Essay

A Failure of Intelligence

  • Wednesday, November 1, 2006
  • By Freeman Dyson

Prominent physicist Freeman Dyson recalls the time he spent developing analytical methods to help the British Royal Air Force bomb German targets during World War II.

   

I began work in the Operational Research Section (ORS) of the British Royal Air Force's Bomber Command on July 25, 1943. I was 19 years old, fresh from an abbreviated two years as a student at the University of Cambridge. The headquarters of Bomber Command was a substantial set of red brick buildings, hidden in the middle of a forest on top of a hill in the English county of Buckinghamshire. The main buildings had been built before the War. The ORS was added in 1941 and was housed in a collection of trailers at the back. Trees were growing right up to our windows, so we had little daylight even in summer. The Germans must have known where we were, but their planes never came to disturb us.

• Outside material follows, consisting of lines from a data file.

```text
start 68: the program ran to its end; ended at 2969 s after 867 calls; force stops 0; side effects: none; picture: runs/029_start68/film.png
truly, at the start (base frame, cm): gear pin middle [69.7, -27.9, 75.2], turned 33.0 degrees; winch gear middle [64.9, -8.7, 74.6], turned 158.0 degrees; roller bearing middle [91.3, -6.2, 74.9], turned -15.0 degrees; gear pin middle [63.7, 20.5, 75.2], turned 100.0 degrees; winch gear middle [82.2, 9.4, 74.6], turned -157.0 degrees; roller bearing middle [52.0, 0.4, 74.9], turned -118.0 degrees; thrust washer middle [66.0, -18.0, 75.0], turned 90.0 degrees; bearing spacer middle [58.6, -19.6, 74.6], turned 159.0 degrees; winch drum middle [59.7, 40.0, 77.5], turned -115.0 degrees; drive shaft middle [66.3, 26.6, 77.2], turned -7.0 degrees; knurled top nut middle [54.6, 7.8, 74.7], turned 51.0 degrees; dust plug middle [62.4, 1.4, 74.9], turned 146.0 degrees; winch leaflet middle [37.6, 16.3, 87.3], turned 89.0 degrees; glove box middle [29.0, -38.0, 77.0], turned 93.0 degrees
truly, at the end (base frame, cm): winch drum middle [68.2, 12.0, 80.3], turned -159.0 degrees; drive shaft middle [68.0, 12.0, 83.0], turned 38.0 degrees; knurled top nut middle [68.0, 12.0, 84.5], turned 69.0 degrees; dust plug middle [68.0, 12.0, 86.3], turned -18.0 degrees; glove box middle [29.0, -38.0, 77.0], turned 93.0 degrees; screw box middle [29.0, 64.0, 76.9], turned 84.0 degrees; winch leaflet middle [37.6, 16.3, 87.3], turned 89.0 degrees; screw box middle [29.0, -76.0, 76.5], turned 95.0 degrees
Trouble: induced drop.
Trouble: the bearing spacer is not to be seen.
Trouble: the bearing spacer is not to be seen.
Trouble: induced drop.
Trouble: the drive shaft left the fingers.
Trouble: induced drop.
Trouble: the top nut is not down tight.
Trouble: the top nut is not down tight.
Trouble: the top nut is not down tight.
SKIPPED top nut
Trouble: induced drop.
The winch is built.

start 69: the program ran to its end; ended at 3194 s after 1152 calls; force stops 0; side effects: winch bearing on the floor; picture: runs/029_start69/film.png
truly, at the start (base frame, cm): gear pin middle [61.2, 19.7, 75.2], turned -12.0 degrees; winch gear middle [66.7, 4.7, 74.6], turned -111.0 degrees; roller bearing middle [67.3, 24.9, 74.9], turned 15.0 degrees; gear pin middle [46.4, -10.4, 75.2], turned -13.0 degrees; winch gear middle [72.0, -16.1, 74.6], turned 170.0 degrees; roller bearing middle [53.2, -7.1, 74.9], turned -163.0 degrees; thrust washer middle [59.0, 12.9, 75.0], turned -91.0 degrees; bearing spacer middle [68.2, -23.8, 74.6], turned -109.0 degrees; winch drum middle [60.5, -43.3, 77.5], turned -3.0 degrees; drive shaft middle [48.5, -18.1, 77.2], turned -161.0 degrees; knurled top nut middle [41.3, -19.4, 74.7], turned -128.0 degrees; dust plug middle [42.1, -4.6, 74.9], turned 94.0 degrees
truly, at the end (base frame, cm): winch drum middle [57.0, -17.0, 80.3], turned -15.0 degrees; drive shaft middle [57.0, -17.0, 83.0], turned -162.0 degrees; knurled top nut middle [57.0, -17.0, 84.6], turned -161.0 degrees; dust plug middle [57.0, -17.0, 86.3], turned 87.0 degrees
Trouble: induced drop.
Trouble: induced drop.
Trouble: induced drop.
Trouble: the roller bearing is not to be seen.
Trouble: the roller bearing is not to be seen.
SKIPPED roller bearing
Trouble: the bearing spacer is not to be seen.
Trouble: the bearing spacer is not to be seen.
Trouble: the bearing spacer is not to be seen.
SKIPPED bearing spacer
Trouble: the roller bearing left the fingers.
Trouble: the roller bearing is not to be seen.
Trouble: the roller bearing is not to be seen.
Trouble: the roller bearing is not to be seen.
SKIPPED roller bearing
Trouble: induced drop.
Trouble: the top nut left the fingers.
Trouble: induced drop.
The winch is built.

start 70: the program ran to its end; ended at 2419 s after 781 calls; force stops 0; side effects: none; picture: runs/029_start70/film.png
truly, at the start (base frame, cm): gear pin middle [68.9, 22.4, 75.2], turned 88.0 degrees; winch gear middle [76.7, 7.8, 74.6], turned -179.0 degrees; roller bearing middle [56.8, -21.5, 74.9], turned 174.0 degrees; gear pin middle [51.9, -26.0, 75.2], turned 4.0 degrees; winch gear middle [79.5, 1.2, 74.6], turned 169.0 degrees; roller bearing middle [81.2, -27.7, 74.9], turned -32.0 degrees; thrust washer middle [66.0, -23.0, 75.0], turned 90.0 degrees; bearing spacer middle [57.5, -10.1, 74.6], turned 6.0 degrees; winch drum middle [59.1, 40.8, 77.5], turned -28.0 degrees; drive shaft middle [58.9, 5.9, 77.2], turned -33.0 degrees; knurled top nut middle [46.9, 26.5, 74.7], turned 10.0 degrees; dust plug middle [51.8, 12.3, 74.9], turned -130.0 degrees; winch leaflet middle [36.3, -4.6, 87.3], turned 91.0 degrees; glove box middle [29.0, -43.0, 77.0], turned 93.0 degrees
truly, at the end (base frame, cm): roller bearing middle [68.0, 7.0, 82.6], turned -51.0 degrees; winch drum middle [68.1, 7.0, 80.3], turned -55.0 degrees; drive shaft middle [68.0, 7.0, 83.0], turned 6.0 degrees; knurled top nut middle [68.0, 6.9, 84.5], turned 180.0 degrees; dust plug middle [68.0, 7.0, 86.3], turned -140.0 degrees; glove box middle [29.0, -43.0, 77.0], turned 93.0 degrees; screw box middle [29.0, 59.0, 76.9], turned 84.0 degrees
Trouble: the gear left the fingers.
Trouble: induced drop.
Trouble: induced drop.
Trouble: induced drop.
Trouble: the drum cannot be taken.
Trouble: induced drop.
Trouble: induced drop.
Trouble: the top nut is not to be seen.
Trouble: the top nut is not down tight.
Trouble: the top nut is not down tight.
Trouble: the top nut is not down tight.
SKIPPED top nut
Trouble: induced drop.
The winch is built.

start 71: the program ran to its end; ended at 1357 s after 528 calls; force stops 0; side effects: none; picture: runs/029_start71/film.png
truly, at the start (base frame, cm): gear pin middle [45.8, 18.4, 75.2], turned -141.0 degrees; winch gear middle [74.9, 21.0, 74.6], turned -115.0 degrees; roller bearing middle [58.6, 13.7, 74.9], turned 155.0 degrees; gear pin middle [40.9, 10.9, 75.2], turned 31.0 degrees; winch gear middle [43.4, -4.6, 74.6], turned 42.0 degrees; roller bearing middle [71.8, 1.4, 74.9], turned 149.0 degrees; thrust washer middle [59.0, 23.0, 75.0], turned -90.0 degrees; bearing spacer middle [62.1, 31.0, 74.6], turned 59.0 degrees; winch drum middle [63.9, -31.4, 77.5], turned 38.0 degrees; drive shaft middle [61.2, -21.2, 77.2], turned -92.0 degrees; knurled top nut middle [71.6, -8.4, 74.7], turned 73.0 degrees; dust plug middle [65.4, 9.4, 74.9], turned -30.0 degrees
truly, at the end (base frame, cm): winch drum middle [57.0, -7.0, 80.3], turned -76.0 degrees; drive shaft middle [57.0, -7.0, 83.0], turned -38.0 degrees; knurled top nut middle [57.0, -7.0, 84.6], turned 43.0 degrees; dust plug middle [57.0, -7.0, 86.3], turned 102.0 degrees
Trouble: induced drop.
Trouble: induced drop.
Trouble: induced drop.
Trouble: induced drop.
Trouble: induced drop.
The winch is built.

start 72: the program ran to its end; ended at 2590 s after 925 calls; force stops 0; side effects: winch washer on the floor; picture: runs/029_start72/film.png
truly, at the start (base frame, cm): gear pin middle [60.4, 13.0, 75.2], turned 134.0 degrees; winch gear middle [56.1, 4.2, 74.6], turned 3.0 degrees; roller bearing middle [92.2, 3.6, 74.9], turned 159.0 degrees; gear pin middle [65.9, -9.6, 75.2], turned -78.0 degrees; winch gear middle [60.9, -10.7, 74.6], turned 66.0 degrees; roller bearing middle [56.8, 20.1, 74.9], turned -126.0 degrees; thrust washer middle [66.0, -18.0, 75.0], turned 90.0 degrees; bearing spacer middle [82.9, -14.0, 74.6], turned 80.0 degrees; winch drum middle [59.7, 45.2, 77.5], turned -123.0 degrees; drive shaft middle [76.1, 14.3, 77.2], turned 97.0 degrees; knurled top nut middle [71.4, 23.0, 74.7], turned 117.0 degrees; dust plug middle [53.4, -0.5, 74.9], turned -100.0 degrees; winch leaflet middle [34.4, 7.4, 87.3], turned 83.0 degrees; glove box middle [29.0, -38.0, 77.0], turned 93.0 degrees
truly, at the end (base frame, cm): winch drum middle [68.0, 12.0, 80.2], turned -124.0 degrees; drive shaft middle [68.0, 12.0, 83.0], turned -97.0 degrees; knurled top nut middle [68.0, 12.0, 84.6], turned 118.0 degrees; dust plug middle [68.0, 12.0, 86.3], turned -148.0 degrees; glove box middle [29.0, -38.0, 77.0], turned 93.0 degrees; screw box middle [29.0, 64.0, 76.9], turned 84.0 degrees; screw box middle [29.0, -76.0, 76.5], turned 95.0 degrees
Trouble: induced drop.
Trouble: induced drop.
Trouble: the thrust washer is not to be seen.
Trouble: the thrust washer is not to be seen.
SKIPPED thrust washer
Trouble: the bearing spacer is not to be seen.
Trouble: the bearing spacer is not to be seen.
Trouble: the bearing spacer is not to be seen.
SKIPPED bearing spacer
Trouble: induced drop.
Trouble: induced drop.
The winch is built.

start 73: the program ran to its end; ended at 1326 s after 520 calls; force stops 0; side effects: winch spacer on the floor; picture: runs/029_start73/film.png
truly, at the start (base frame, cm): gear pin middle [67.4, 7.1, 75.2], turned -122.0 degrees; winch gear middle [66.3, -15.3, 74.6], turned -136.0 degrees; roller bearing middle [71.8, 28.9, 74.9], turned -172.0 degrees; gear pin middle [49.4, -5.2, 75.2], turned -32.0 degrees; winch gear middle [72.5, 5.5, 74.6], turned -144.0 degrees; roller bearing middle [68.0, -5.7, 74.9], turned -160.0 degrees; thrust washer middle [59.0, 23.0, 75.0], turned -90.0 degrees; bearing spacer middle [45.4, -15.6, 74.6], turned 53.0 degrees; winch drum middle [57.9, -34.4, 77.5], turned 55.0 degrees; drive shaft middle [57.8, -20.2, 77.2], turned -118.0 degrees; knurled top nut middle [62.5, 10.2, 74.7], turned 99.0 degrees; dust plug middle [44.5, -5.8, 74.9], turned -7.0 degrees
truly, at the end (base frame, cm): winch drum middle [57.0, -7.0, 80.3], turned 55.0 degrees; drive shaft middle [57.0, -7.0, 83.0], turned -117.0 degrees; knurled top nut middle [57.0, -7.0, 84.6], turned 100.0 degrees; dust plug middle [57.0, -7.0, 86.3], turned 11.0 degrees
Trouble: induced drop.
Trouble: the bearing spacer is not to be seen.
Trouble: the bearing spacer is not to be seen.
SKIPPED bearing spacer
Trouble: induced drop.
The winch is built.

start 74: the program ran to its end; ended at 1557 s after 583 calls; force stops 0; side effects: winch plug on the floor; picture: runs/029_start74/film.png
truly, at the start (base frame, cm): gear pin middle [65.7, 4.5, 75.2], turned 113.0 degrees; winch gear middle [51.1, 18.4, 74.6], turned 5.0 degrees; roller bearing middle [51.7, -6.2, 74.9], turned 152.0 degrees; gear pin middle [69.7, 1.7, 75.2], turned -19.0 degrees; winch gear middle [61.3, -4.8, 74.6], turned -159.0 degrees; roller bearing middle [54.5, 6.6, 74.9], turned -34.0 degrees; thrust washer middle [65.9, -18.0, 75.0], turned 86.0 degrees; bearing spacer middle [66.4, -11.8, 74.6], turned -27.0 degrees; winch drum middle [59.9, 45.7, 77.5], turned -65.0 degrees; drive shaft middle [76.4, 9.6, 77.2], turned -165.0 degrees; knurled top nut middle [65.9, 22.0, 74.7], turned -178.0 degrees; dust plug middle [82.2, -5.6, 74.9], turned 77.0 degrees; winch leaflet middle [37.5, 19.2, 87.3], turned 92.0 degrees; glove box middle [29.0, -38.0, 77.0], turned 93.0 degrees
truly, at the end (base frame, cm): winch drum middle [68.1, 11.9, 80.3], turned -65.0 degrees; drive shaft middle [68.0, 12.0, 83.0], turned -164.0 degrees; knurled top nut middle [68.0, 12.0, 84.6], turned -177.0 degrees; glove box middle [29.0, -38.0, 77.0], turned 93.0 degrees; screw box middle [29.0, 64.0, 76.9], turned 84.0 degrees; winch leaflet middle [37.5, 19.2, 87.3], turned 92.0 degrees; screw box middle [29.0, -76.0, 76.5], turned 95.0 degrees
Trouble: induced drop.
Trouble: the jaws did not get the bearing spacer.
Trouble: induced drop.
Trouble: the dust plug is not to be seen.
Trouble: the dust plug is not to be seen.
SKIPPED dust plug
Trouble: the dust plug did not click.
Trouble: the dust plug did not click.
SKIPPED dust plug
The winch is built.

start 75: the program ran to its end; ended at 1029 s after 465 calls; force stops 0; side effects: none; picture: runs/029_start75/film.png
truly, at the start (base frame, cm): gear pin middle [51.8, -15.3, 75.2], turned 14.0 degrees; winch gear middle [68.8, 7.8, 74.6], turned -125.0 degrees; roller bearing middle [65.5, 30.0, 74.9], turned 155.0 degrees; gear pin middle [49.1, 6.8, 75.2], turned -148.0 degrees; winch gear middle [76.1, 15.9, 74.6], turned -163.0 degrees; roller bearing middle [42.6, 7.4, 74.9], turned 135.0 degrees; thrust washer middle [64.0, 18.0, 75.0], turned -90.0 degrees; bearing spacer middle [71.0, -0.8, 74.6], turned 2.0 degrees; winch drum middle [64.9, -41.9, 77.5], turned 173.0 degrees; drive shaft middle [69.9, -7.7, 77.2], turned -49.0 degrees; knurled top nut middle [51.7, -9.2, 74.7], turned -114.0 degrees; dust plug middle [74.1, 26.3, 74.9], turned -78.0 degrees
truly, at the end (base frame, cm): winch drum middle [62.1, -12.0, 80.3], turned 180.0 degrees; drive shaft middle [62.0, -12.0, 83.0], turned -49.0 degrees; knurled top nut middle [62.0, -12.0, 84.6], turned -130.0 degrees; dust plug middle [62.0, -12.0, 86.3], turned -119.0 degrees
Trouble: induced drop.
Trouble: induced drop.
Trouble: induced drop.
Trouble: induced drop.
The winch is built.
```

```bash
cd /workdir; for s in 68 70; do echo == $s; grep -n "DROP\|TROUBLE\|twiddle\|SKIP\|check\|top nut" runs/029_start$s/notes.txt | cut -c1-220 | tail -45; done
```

I was billeted in the home of the Parsons family in the village of Hughenden. Mrs. Parsons was a motherly soul and took good care of me. Once a week, she put her round tin bathtub out on her kitchen floor and filled it with hot water for my weekly splash. Each morning I bicycled the five miles up the hill to Bomber Command, and each evening I came coasting down. Sometimes, as I was struggling up the hill, an air force limousine would zoom by, and I would have a quick glimpse of our commander in chief, Sir Arthur Harris, sitting in the back, on his way to give the orders that sent thousands of boys my age to their deaths. Every day, depending on the weather and the readiness of the bombers, he would decide whether to send their crews out that night or let them rest. Every day, he chose the targets for the night.